Gegen Ende des zweiten Aktes erschien in der Loge als Besucher ein schmächtiger, sehr kleiner Herr, der ebenfalls einen blonden Schnurrbart trug und freund­schaftlich von den beiden willkommen geheißen wurde.

Da sich noch ein Insasse in der Loge befand, so war man vorsichtig und drückte sich gewählt aus.

»Guten Abend, Lovell«, sagte der Fremde. »Wie gefällt Ihnen die Oper?«

»Ach, Sie wissen, Graf, ich bin nur meiner Frau zu Gefallen hier, sie liebt die Musik, ich gar nicht. Ich wünschte, wir wären erst heraus aus diesem heißen Haus und säßen bei kühlem Sekt im Hotel.«

»Nun, wir können ja früher aufbrechen«, sagte Elvira. »Sie begleiten uns doch, Herr Graf?«

Der Graf verneigte sich dankend.

»Ich bin etwas aufgeregt«, sagte er in nachlässigem Ton, nachdem er einen prüfenden Blick auf den ihm gänzlich fremden Herrn im Hintergrund der Loge geworfen hatte. »Haben Sie die Extrablätter gelesen, die auf der Straße ausgerufen werden?« –

»Nein – was gibt es denn wieder? Krieg in Sicht?«

»Nun, ganz so schlimm ist es nicht – nur wieder einmal ein Mord. Man hat Lady Malcolm erdrosselt aufgefunden – Sie wissen, die hübsche Blondine, die ich Ihnen einmal im Park zeigte.«

»Schrecklich!«, rief Elvira, indem sie sich schüttelte, »Sie hätten uns das nach dem Abendessen erzählen sollen, Graf! Der ganze Appetit vergeht einem bei solchen Schauernachrichten.«

»Verzeihen Sie, gnädige Frau, Sie haben recht! Es tut mir nur so leid um die hübsche Lady – sie war ungemein liebenswürdig – eine frühere Brettelsängerin, wissen Sie?«

»Ach ja – Mary Tamanio nannte sie sich!«, näselte Lovell. »Ich erinnere mich ihrer noch recht gut aus meiner Junggesellenzeit her. Sie war sehr zugeknöpft und zurückhaltend damals.«

Elvira warf ihm einen zornigen Blick zu. Sie konnte es durchaus nicht vertragen, wenn man eine andere Frau in ihrer Gegenwart lobte, selbst nicht die Unglückliche, die nun bleich und starr auf der Bahre ruhte.

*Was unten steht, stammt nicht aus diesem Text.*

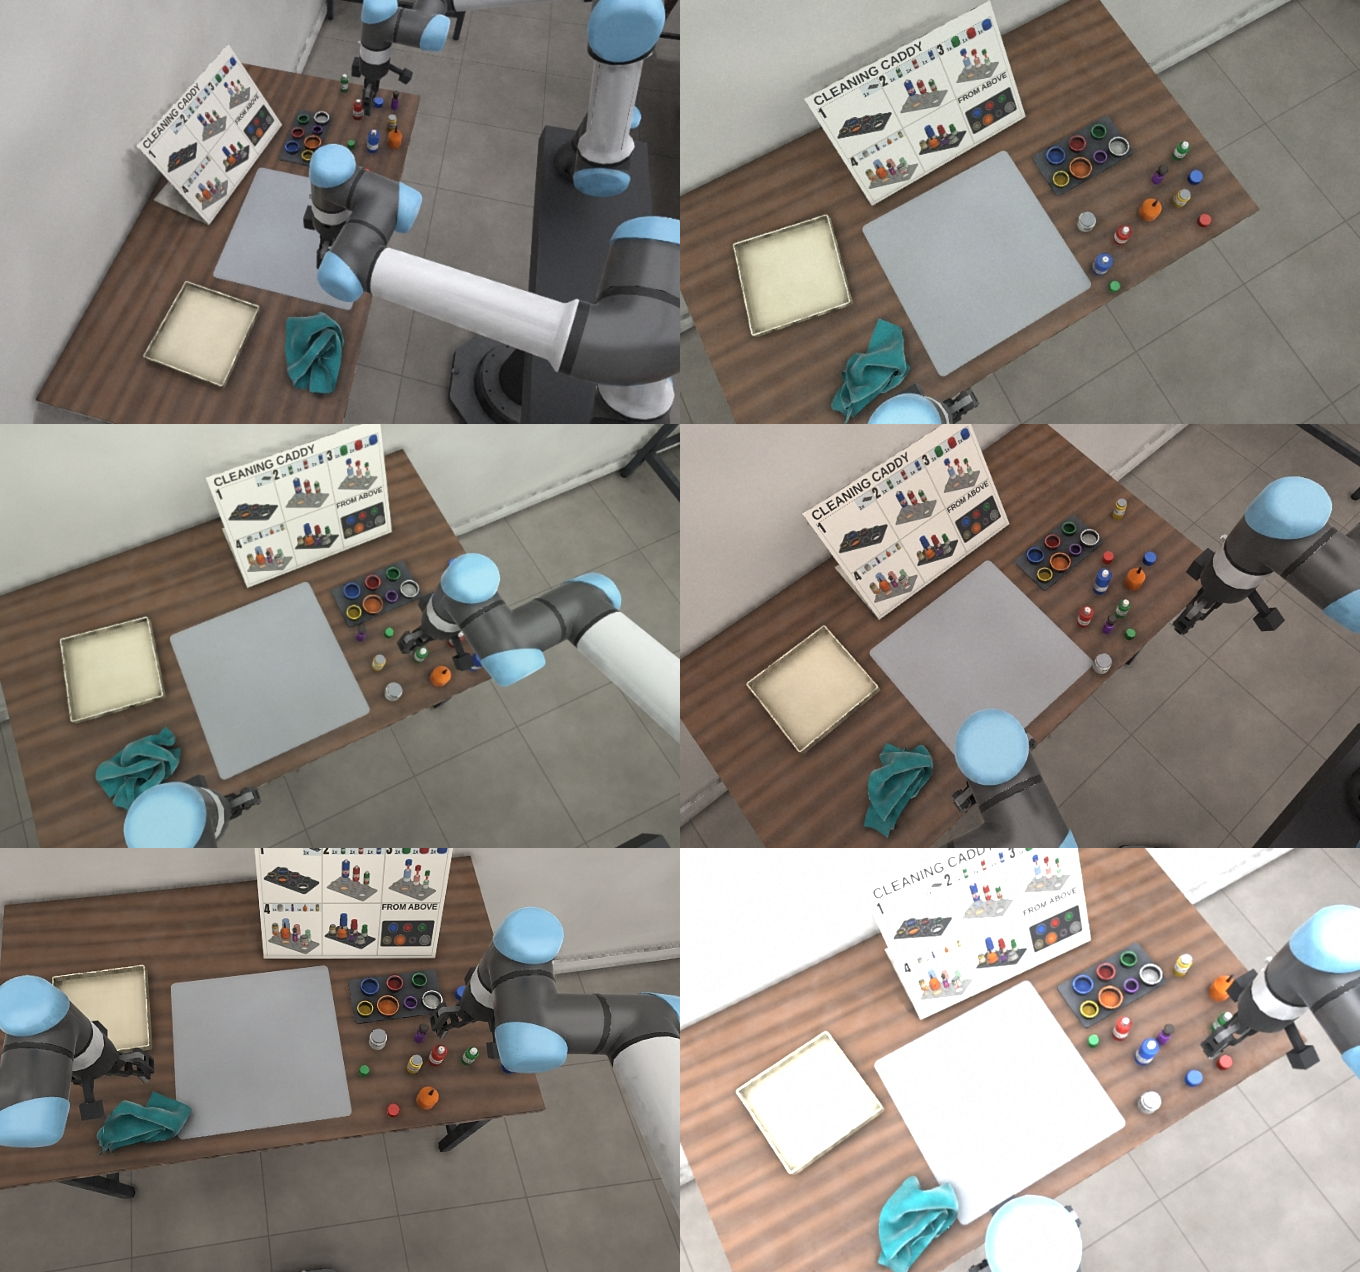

Der Akt war zu Ende, und man erhob sich, um nach Hause zu fahren.

Sherlock Hohnes trat höflich zur Seite, um die kleine Gesellschaft vorüberzulassen, und er bemerkte, dass ihm Elvira einen feurigen, auffordernder Blick zusandte.

Eine Viertelstunde später stand er, als Oberkellner verkleidet, im Speisesaal des Welthotels und erinnerte in keinem Zug mehr an den blonden Elegant, der mit den Herrschaften, die er nun bediente, in der Theaterloge gesessen hatte.